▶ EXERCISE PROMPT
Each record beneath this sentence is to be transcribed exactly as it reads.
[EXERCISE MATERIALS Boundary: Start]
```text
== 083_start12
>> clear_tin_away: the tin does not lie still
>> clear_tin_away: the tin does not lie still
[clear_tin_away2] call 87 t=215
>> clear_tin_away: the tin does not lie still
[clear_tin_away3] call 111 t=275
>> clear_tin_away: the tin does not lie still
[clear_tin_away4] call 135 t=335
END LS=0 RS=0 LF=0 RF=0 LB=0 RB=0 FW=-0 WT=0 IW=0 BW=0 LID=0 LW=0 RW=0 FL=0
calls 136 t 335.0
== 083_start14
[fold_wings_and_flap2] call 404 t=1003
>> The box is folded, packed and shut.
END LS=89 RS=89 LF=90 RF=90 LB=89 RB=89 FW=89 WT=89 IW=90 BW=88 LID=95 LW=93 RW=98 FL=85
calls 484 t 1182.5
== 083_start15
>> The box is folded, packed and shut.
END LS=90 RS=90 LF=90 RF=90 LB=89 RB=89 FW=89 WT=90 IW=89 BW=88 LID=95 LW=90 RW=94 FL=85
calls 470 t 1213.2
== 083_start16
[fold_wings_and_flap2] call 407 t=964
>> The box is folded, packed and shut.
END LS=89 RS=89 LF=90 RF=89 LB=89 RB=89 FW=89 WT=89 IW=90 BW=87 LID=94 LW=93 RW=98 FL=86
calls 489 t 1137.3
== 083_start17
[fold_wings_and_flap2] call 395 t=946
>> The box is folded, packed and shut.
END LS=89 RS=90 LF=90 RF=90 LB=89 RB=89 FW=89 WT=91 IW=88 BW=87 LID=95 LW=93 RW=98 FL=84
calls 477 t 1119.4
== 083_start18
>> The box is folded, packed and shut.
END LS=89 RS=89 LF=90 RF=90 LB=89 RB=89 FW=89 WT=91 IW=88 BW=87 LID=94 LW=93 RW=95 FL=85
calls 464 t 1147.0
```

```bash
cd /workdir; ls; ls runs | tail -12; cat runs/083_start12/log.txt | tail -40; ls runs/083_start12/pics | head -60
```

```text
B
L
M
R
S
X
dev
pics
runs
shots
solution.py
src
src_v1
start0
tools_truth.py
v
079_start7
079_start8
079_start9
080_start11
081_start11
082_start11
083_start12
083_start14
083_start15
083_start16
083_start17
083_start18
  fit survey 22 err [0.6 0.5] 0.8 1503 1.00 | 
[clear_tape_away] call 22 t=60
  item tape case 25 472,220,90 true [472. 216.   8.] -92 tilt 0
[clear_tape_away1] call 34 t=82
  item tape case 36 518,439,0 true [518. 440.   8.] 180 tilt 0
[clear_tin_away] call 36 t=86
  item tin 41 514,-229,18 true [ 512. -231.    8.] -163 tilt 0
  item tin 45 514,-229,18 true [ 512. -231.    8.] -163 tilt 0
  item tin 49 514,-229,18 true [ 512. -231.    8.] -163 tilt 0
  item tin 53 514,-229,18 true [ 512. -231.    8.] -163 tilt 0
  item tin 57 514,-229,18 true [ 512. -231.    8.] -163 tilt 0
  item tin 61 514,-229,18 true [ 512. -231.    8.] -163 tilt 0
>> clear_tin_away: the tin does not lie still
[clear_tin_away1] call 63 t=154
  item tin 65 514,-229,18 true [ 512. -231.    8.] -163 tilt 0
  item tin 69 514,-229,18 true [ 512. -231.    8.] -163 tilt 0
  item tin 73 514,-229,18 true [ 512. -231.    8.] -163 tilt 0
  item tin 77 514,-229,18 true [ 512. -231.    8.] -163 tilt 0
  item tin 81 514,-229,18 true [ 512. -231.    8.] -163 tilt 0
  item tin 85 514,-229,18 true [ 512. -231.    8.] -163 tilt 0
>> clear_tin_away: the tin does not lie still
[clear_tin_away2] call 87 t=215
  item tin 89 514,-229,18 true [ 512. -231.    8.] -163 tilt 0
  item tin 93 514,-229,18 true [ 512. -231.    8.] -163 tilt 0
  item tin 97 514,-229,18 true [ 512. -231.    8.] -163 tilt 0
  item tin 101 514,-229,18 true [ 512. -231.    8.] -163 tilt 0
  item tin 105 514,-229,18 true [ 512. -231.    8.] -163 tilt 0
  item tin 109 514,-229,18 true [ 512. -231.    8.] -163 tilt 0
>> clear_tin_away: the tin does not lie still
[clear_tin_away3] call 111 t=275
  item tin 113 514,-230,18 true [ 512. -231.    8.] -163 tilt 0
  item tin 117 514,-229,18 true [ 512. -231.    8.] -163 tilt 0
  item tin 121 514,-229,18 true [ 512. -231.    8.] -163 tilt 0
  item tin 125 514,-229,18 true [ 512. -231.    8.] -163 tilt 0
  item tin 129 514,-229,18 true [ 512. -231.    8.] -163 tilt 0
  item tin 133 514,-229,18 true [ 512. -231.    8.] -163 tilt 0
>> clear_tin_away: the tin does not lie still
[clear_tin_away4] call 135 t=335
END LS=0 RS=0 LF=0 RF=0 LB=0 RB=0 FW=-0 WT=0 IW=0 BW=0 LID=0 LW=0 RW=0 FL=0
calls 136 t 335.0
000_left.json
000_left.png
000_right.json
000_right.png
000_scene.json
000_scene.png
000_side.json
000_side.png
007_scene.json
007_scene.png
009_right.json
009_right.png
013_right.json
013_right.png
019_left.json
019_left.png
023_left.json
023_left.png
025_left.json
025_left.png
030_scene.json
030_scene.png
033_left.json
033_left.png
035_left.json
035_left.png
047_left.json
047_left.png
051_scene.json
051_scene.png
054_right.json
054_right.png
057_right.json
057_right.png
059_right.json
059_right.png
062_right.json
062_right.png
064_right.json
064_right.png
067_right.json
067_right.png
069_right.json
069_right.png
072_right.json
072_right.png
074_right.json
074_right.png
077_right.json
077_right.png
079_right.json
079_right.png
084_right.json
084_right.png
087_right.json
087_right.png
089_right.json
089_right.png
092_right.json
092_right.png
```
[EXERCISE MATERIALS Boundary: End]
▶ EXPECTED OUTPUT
```text
== 083_start12
>> clear_tin_away: the tin does not lie still
>> clear_tin_away: the tin does not lie still
[clear_tin_away2] call 87 t=215
>> clear_tin_away: the tin does not lie still
[clear_tin_away3] call 111 t=275
>> clear_tin_away: the tin does not lie still
[clear_tin_away4] call 135 t=335
END LS=0 RS=0 LF=0 RF=0 LB=0 RB=0 FW=-0 WT=0 IW=0 BW=0 LID=0 LW=0 RW=0 FL=0
calls 136 t 335.0
== 083_start14
[fold_wings_and_flap2] call 404 t=1003
>> The box is folded, packed and shut.
END LS=89 RS=89 LF=90 RF=90 LB=89 RB=89 FW=89 WT=89 IW=90 BW=88 LID=95 LW=93 RW=98 FL=85
calls 484 t 1182.5
== 083_start15
>> The box is folded, packed and shut.
END LS=90 RS=90 LF=90 RF=90 LB=89 RB=89 FW=89 WT=90 IW=89 BW=88 LID=95 LW=90 RW=94 FL=85
calls 470 t 1213.2
== 083_start16
[fold_wings_and_flap2] call 407 t=964
>> The box is folded, packed and shut.
END LS=89 RS=89 LF=90 RF=89 LB=89 RB=89 FW=89 WT=89 IW=90 BW=87 LID=94 LW=93 RW=98 FL=86
calls 489 t 1137.3
== 083_start17
[fold_wings_and_flap2] call 395 t=946
>> The box is folded, packed and shut.
END LS=89 RS=90 LF=90 RF=90 LB=89 RB=89 FW=89 WT=91 IW=88 BW=87 LID=95 LW=93 RW=98 FL=84
calls 477 t 1119.4
== 083_start18
>> The box is folded, packed and shut.
END LS=89 RS=89 LF=90 RF=90 LB=89 RB=89 FW=89 WT=91 IW=88 BW=87 LID=94 LW=93 RW=95 FL=85
calls 464 t 1147.0
```

```bash
cd /workdir; ls; ls runs | tail -12; cat runs/083_start12/log.txt | tail -40; ls runs/083_start12/pics | head -60
```

```text
B
L
M
R
S
X
dev
pics
runs
shots
solution.py
src
src_v1
start0
tools_truth.py
v
079_start7
079_start8
079_start9
080_start11
081_start11
082_start11
083_start12
083_start14
083_start15
083_start16
083_start17
083_start18
  fit survey 22 err [0.6 0.5] 0.8 1503 1.00 | 
[clear_tape_away] call 22 t=60
  item tape case 25 472,220,90 true [472. 216.   8.] -92 tilt 0
[clear_tape_away1] call 34 t=82
  item tape case 36 518,439,0 true [518. 440.   8.] 180 tilt 0
[clear_tin_away] call 36 t=86
  item tin 41 514,-229,18 true [ 512. -231.    8.] -163 tilt 0
  item tin 45 514,-229,18 true [ 512. -231.    8.] -163 tilt 0
  item tin 49 514,-229,18 true [ 512. -231.    8.] -163 tilt 0
  item tin 53 514,-229,18 true [ 512. -231.    8.] -163 tilt 0
  item tin 57 514,-229,18 true [ 512. -231.    8.] -163 tilt 0
  item tin 61 514,-229,18 true [ 512. -231.    8.] -163 tilt 0
>> clear_tin_away: the tin does not lie still
[clear_tin_away1] call 63 t=154
  item tin 65 514,-229,18 true [ 512. -231.    8.] -163 tilt 0
  item tin 69 514,-229,18 true [ 512. -231.    8.] -163 tilt 0
  item tin 73 514,-229,18 true [ 512. -231.    8.] -163 tilt 0
  item tin 77 514,-229,18 true [ 512. -231.    8.] -163 tilt 0
  item tin 81 514,-229,18 true [ 512. -231.    8.] -163 tilt 0
  item tin 85 514,-229,18 true [ 512. -231.    8.] -163 tilt 0
>> clear_tin_away: the tin does not lie still
[clear_tin_away2] call 87 t=215
  item tin 89 514,-229,18 true [ 512. -231.    8.] -163 tilt 0
  item tin 93 514,-229,18 true [ 512. -231.    8.] -163 tilt 0
  item tin 97 514,-229,18 true [ 512. -231.    8.] -163 tilt 0
  item tin 101 514,-229,18 true [ 512. -231.    8.] -163 tilt 0
  item tin 105 514,-229,18 true [ 512. -231.    8.] -163 tilt 0
  item tin 109 514,-229,18 true [ 512. -231.    8.] -163 tilt 0
>> clear_tin_away: the tin does not lie still
[clear_tin_away3] call 111 t=275
  item tin 113 514,-230,18 true [ 512. -231.    8.] -163 tilt 0
  item tin 117 514,-229,18 true [ 512. -231.    8.] -163 tilt 0
  item tin 121 514,-229,18 true [ 512. -231.    8.] -163 tilt 0
  item tin 125 514,-229,18 true [ 512. -231.    8.] -163 tilt 0
  item tin 129 514,-229,18 true [ 512. -231.    8.] -163 tilt 0
  item tin 133 514,-229,18 true [ 512. -231.    8.] -163 tilt 0
>> clear_tin_away: the tin does not lie still
[clear_tin_away4] call 135 t=335
END LS=0 RS=0 LF=0 RF=0 LB=0 RB=0 FW=-0 WT=0 IW=0 BW=0 LID=0 LW=0 RW=0 FL=0
calls 136 t 335.0
000_left.json
000_left.png
000_right.json
000_right.png
000_scene.json
000_scene.png
000_side.json
000_side.png
007_scene.json
007_scene.png
009_right.json
009_right.png
013_right.json
013_right.png
019_left.json
019_left.png
023_left.json
023_left.png
025_left.json
025_left.png
030_scene.json
030_scene.png
033_left.json
033_left.png
035_left.json
035_left.png
047_left.json
047_left.png
051_scene.json
051_scene.png
054_right.json
054_right.png
057_right.json
057_right.png
059_right.json
059_right.png
062_right.json
062_right.png
064_right.json
064_right.png
067_right.json
067_right.png
069_right.json
069_right.png
072_right.json
072_right.png
074_right.json
074_right.png
077_right.json
077_right.png
079_right.json
079_right.png
084_right.json
084_right.png
087_right.json
087_right.png
089_right.json
089_right.png
092_right.json
092_right.png
```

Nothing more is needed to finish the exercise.